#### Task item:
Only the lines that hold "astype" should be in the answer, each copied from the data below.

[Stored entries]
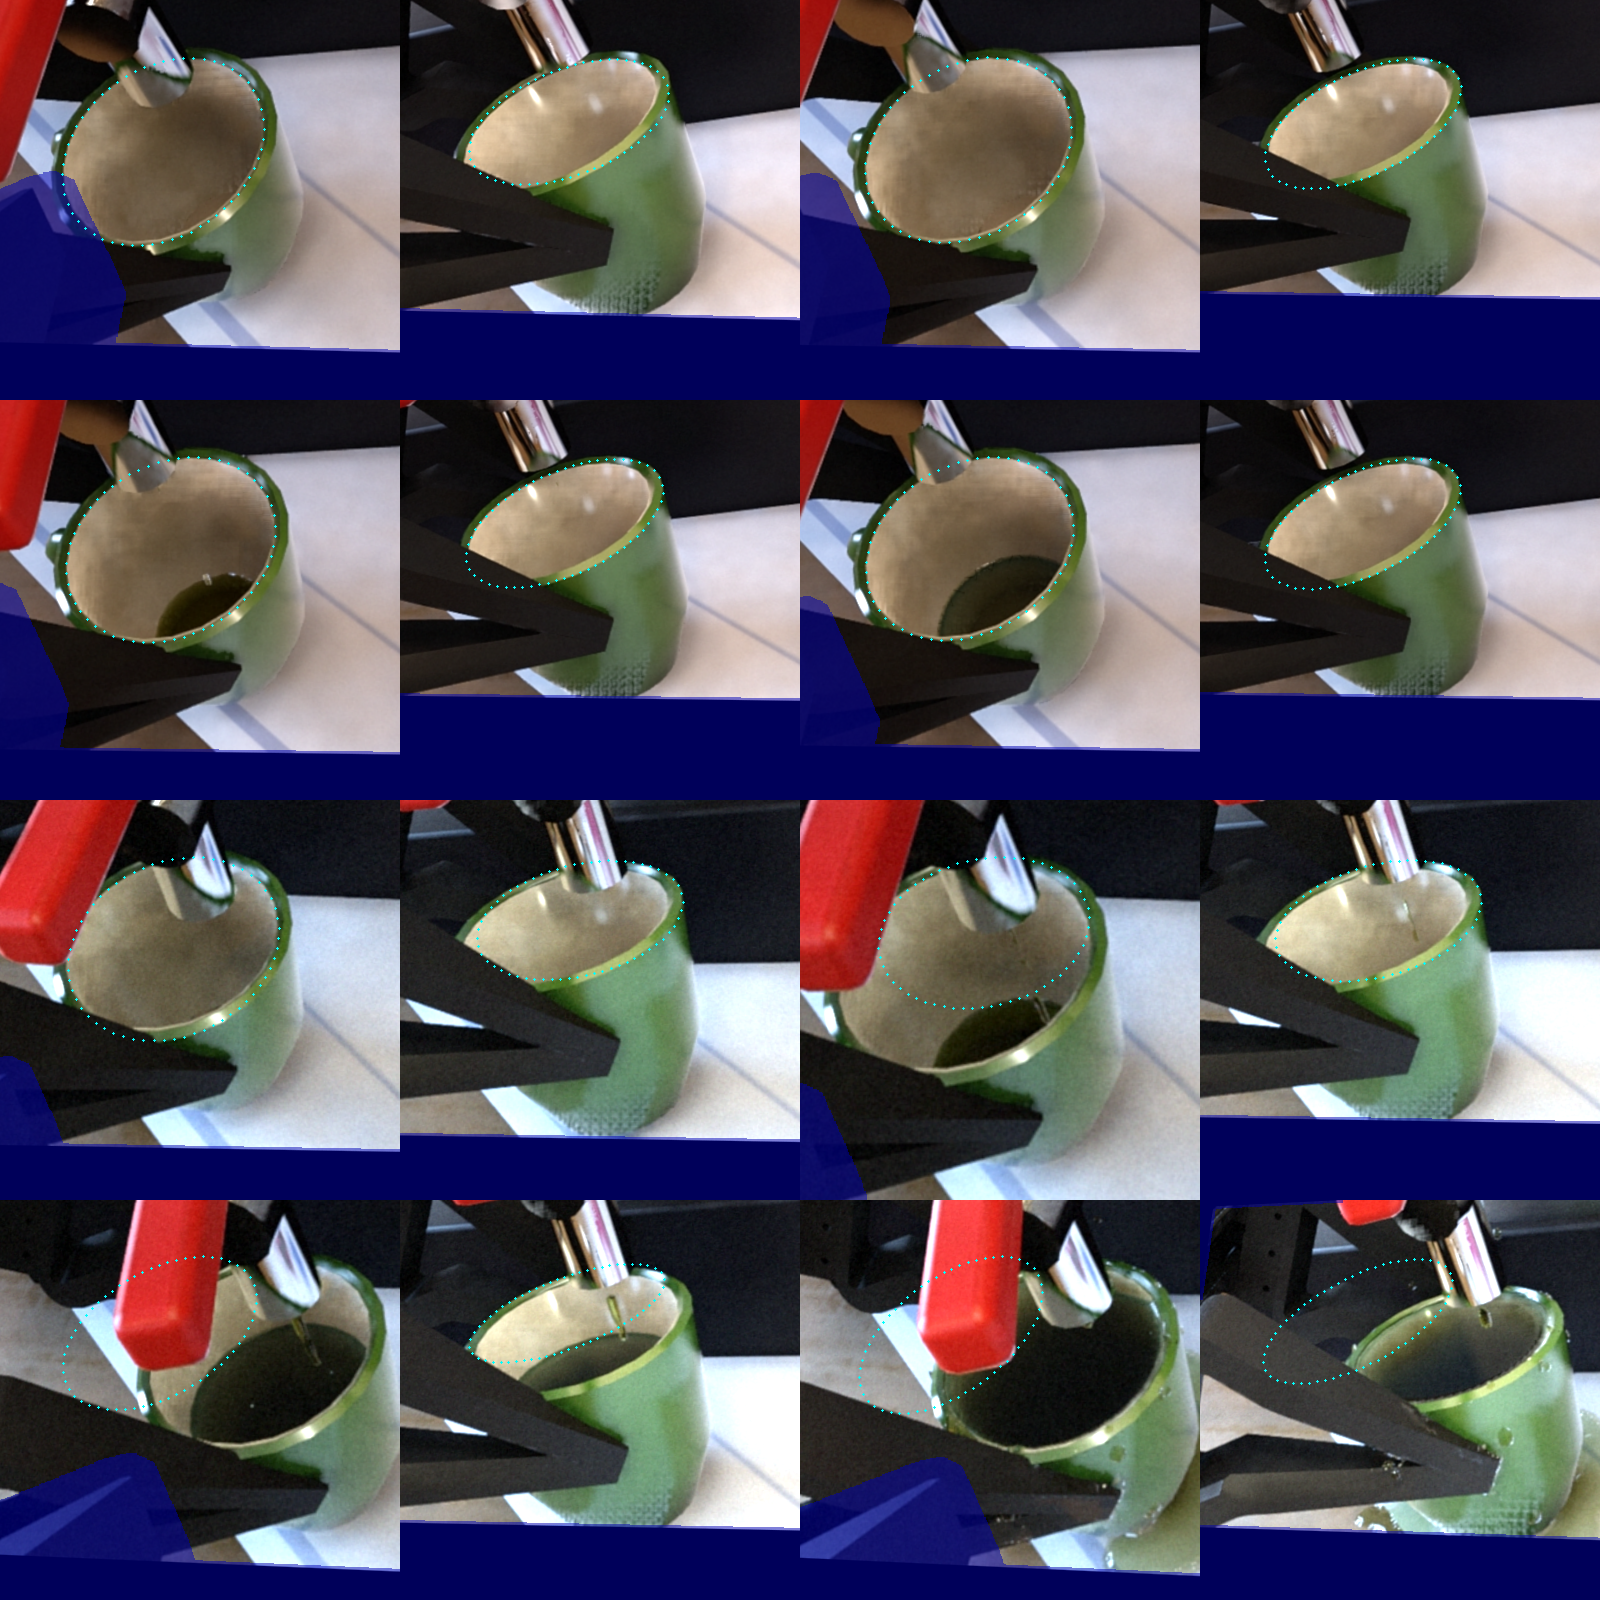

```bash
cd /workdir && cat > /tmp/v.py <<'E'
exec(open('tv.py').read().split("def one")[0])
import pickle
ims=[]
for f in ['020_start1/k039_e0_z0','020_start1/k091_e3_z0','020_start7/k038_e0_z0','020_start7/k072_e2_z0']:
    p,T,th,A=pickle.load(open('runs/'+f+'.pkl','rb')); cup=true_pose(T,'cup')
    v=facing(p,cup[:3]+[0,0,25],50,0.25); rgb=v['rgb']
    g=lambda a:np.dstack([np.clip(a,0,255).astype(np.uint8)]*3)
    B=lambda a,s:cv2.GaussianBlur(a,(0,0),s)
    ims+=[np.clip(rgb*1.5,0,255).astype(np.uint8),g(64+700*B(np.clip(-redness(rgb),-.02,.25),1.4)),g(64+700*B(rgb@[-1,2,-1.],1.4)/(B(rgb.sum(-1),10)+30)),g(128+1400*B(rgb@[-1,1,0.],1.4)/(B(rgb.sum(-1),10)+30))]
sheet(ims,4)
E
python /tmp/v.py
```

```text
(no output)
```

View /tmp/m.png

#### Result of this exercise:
    g=lambda a:np.dstack([np.clip(a,0,255).astype(np.uint8)]*3)
    ims+=[np.clip(rgb*1.5,0,255).astype(np.uint8),g(64+700*B(np.clip(-redness(rgb),-.02,.25),1.4)),g(64+700*B(rgb@[-1,2,-1.],1.4)/(B(rgb.sum(-1),10)+30)),g(128+1400*B(rgb@[-1,1,0.],1.4)/(B(rgb.sum(-1),10)+30))]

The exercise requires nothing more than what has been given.